ANALYSIS/OPINION:
The sad truth, as Roger Goodell well knows, is that the only thing that might be able to save the Pro Bowl is bounties. OK, I can think of one other possibility: Winner take all. If you lose the game, you even have to pay your hotel bill (and leave a decent tip for the chambermaid).
Without those kinds of tweaks, the event simply can’t survive. That’s all the NFL commissioner was saying on the radio earlier this week. The Pro Bowl has become — to Goodell and everybody else — “embarrassing.” You know when DeAngelo Hall talked about the breakdown in the secondary Sunday, about how the Redskins “gave” the Giants the winning touchdown? Well, that kind of giving goes on in the Pro Bowl all the time. The final score of the last one was 59-41 — 100 points allowed by the best defensive players on the planet.
Johnny Blood, the Hall of Famer from the early days, said one of the best things about pro football is that it’s “dead on the level. You can’t fake it.” But there’s plenty of faking going on in the Pro Bowl, with its reluctant tackling and half-speed ball pursuit. I mean, you’ll find more hitting in games of two-hand touch on Thanksgiving morning. (But only after the participants have started doing shots. Hey, maybe that’s the answer: Make Pro Bowlers do a shot at the beginning of each series. That would certainly release the hounds.)
It’s amazing, really, the Pro Bowl has lasted this long — 63 years in its current incarnation.

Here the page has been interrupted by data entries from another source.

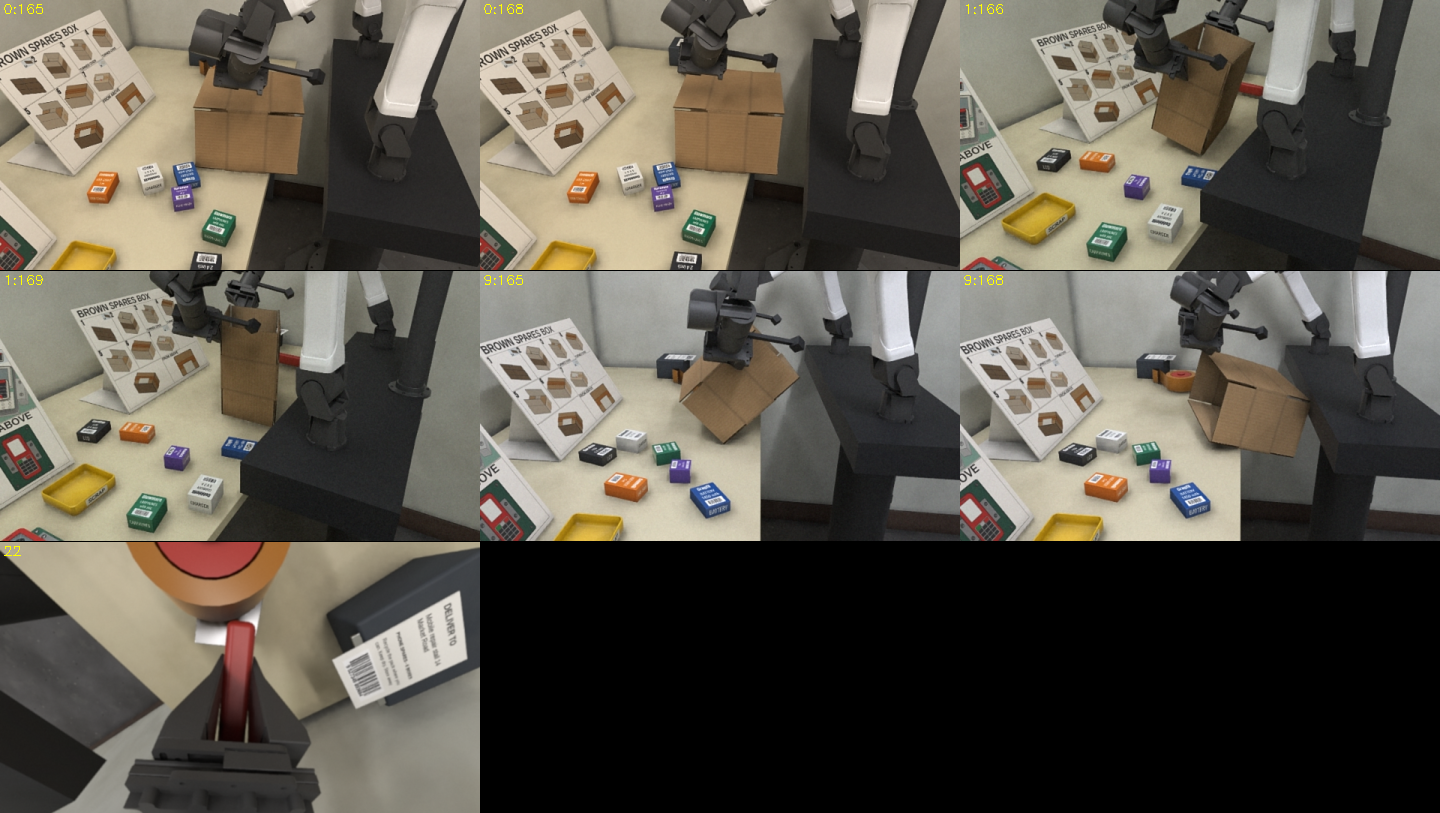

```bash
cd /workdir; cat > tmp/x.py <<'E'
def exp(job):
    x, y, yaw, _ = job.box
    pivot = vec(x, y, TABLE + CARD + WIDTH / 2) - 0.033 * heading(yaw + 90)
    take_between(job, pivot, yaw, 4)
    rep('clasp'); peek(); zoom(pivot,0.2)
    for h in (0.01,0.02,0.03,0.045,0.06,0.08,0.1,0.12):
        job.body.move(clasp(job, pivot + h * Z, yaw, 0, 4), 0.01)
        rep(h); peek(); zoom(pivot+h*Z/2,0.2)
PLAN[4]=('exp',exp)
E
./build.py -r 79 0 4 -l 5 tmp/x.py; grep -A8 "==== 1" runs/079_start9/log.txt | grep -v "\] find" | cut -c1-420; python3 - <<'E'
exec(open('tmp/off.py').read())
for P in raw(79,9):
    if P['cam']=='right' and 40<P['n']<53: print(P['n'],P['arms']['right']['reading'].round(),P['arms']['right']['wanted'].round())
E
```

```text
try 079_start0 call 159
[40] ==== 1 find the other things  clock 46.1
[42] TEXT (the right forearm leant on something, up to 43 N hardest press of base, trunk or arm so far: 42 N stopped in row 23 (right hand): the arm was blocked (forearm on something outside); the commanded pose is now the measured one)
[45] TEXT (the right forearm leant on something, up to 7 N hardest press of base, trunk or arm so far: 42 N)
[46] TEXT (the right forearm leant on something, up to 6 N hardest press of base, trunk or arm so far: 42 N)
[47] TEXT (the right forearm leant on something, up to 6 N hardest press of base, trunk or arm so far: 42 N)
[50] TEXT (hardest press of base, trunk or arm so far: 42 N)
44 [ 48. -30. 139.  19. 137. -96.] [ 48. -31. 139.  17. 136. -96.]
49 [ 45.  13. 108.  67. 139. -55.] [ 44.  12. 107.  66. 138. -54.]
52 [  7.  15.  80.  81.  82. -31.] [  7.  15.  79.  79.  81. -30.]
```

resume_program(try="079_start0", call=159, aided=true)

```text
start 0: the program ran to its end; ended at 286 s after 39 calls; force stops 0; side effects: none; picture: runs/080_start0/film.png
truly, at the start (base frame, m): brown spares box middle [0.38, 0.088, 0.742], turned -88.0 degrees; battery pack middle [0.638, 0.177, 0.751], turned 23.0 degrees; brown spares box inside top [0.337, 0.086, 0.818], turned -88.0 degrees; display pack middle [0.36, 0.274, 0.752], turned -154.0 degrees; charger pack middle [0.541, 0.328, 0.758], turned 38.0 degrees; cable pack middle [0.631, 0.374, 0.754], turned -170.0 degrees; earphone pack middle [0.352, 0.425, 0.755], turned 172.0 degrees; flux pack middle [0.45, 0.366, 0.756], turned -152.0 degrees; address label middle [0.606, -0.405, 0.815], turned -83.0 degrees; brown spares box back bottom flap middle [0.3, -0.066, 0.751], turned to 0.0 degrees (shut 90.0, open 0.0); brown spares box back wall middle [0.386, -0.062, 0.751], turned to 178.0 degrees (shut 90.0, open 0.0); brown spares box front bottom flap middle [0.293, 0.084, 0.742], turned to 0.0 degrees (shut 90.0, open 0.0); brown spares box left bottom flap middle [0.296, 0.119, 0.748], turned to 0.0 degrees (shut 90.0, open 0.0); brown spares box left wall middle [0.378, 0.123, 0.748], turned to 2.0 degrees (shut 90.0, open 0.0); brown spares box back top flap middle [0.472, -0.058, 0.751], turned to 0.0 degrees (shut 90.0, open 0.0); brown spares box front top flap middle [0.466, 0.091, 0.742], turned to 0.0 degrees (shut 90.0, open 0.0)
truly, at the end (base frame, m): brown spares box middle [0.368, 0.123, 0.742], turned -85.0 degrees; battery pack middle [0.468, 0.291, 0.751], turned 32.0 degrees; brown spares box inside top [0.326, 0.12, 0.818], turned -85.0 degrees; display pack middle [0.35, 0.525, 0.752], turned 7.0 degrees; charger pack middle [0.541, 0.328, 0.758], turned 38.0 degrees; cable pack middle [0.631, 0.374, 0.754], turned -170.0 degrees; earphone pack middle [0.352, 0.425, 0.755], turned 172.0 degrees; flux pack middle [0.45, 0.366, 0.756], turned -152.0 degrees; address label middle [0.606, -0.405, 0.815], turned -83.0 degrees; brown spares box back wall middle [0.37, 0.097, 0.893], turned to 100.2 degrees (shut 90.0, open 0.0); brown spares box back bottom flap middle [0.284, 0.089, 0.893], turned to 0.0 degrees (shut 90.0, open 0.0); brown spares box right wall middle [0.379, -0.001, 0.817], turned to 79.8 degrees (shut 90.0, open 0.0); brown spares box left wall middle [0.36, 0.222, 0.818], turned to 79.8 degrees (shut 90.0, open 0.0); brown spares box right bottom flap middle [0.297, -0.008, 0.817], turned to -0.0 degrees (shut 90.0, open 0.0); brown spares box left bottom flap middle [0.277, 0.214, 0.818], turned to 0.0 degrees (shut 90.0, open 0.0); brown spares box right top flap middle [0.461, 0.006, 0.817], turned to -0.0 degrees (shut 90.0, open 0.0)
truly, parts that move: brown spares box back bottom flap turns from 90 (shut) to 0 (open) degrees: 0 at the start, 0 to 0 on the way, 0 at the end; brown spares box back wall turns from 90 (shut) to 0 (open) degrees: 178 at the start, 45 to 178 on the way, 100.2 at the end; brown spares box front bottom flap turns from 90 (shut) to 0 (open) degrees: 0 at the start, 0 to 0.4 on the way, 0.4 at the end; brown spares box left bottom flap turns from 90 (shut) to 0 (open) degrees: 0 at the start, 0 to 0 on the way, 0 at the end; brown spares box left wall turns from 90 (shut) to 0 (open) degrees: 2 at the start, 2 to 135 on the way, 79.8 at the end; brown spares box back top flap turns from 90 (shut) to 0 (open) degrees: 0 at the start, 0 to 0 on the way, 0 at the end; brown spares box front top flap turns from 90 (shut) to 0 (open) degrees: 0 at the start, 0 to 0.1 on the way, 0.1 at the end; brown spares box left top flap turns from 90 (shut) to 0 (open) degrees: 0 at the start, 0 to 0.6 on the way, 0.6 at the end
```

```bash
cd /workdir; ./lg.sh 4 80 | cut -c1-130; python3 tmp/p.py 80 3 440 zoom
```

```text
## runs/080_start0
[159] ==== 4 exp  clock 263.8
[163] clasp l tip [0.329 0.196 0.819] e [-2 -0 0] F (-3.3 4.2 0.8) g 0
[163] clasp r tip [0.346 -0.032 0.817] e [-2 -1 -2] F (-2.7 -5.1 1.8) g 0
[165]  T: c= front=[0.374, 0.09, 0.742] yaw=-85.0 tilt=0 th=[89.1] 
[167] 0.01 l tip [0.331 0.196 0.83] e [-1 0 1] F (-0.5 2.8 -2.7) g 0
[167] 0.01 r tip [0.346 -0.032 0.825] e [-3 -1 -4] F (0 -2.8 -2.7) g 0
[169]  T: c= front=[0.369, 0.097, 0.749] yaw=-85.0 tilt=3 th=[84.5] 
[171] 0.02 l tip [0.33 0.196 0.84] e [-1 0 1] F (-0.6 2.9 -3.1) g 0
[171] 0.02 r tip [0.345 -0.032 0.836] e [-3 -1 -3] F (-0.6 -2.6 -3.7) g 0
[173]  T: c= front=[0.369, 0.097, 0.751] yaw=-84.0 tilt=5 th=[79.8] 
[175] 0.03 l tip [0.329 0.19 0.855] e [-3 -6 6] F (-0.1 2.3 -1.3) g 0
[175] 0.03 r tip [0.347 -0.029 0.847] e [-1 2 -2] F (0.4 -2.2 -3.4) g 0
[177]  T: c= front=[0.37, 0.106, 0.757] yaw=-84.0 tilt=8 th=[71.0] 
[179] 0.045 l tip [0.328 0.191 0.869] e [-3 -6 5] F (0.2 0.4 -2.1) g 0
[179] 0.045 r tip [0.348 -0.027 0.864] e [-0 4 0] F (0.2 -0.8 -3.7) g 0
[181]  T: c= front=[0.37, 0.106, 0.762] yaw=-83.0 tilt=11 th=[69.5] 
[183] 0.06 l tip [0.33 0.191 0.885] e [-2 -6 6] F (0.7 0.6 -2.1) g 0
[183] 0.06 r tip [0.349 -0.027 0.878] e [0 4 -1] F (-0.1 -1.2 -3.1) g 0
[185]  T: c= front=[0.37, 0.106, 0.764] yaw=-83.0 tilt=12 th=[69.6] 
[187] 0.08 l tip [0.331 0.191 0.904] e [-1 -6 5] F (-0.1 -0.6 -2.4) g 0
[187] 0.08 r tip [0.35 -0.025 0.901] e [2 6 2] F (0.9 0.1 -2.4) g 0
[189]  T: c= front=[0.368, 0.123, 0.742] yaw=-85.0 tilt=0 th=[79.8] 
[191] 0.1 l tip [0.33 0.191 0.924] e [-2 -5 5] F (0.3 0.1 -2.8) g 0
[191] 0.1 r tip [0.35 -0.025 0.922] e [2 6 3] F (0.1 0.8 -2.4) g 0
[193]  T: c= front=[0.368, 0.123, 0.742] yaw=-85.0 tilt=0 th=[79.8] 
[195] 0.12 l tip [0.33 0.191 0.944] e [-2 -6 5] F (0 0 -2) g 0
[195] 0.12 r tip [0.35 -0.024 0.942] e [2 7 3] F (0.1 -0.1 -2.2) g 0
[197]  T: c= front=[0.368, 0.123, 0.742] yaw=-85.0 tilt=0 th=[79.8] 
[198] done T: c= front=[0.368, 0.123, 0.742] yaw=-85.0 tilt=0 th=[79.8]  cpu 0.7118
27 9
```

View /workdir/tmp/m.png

After all, the NFL doesn’t need it any more, doesn’t need it to promote its product. Back in the ’50s, when the event was launched, it did. In those days, remember, teams played only 12 regular-season games, and there were no playoffs to speak of, just a championship game between the winners of the two conferences. Then the league went into hibernation and didn’t emerge until midsummer.
That, of course, is no longer the case. Now the NFL has all kinds of offseason programming to sustain its fan base, be it free agency, the combine, the draft, minicamps or OTAs. All of them get exhaustive coverage, enough to keep the league in the news year-round. Getting rid of the annual Honolulu road trip won’t change that.

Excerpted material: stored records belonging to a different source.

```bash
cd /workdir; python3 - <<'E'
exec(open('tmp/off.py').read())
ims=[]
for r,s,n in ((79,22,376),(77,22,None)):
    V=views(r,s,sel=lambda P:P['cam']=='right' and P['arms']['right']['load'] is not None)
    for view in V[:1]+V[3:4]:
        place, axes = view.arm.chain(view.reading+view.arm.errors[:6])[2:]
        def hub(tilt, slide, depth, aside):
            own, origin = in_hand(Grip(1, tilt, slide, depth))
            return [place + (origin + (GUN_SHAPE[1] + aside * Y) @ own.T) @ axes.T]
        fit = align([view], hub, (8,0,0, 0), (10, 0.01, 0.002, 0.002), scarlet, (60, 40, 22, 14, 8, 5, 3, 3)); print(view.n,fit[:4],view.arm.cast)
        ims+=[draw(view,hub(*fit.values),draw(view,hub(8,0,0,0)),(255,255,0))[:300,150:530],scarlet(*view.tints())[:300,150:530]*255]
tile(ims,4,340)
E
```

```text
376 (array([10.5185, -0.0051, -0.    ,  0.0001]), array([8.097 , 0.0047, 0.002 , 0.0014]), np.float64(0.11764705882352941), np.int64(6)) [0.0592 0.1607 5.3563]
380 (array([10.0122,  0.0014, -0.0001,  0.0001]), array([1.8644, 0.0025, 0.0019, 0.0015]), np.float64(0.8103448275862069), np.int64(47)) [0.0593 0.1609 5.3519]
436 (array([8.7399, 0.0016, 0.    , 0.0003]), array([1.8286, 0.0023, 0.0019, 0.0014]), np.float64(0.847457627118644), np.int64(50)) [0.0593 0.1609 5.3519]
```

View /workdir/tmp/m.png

Also, in the Pro Bowl’s beginnings, it was more competitive because there was more of a financial incentive. Salaries weren’t nearly as high, and the difference between winning and losing the game, while it might be just a few hundred dollars, could be considerable for a player making only, say, $7,500 a year. (Before the January 1954 game, the Los Angeles Times said a certain star was “determined to snag a winner’s share of the Pro Bowl swag.”)

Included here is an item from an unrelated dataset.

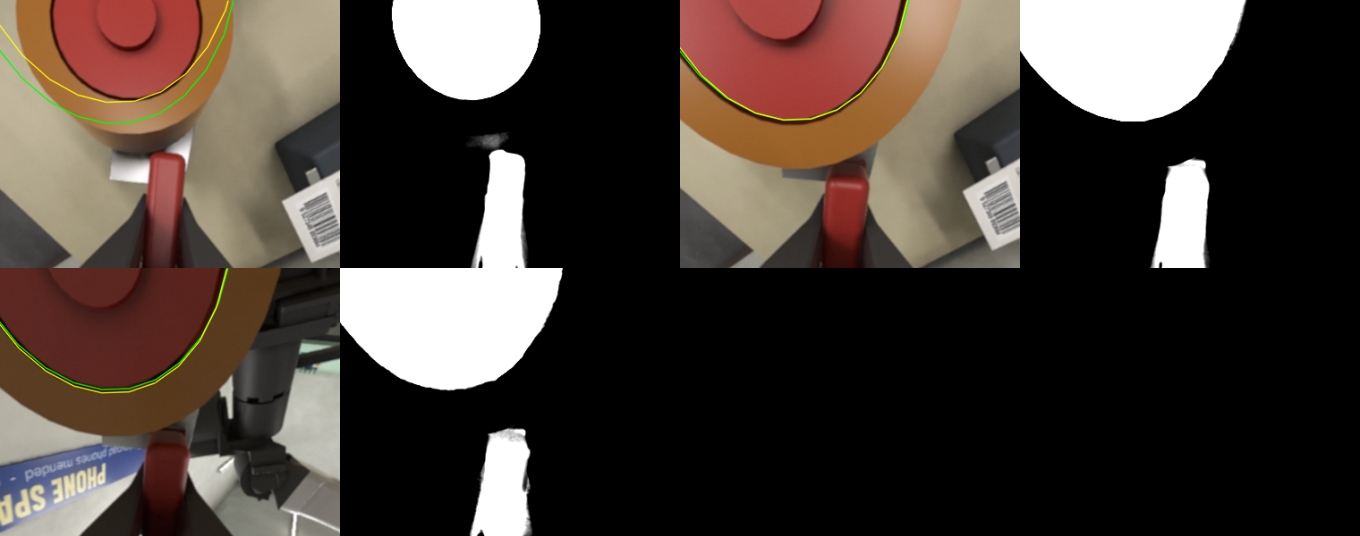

On top of that, there was more bad blood when the NFL was smaller (i.e. 12 franchises for most of the ’50s) because teams bumped into one another more often. At times, that enmity could spill over into the Pro Bowl (as it did after the 1964 season when Frank Ryan, quarterback of the champion Cleveland Browns, suffered a dislocated shoulder courtesy of Gino Marchetti, whose Baltimore Colts had lost the title game to the Browns).
Today, players — particularly QBs — routinely are no-shows in Hawaii because, well, who needs the money, never mind the risk of injury? Anybody selected from one of the Super Bowl finalists, meanwhile, also gets to skip the Pro Bowl now. And so the game has been devalued further, overpopulated with one of my least-favorite sports species, the Pro Bowl alternate. Is it just me, or has “Pro Bowl alternate” always had a “substitute teacher” ring to it?
Add it all up, and you get a superfluous “attraction” that has outlived its purpose. Especially when you take into account the rule alterations — no blitzing, etc. — that turn it into Football Lite (if not, on occasion, badminton).
No one should be surprised, then, that Goodell and the owners were prepared to bag the Pro Bowl — until, according to the commish, “the players asked if they could take another crack at it to try to work to get the game more competitive.” What this might entail is anyone’s guess. Perhaps they’ll pipe one of Gregg Williams’ pep talks into the locker room or lobby to allow, for one week only, the use of PEDs.
Granted, the elimination of the Pro Bowl would leave pro football as the only major sport without an all-star game. But that’s not necessarily a bad thing, considering the “showcases” that baseball, basketball and hockey continue to foist upon us. Besides, the NFL can always say: “At least we never ran out of players and had to declare a tie.”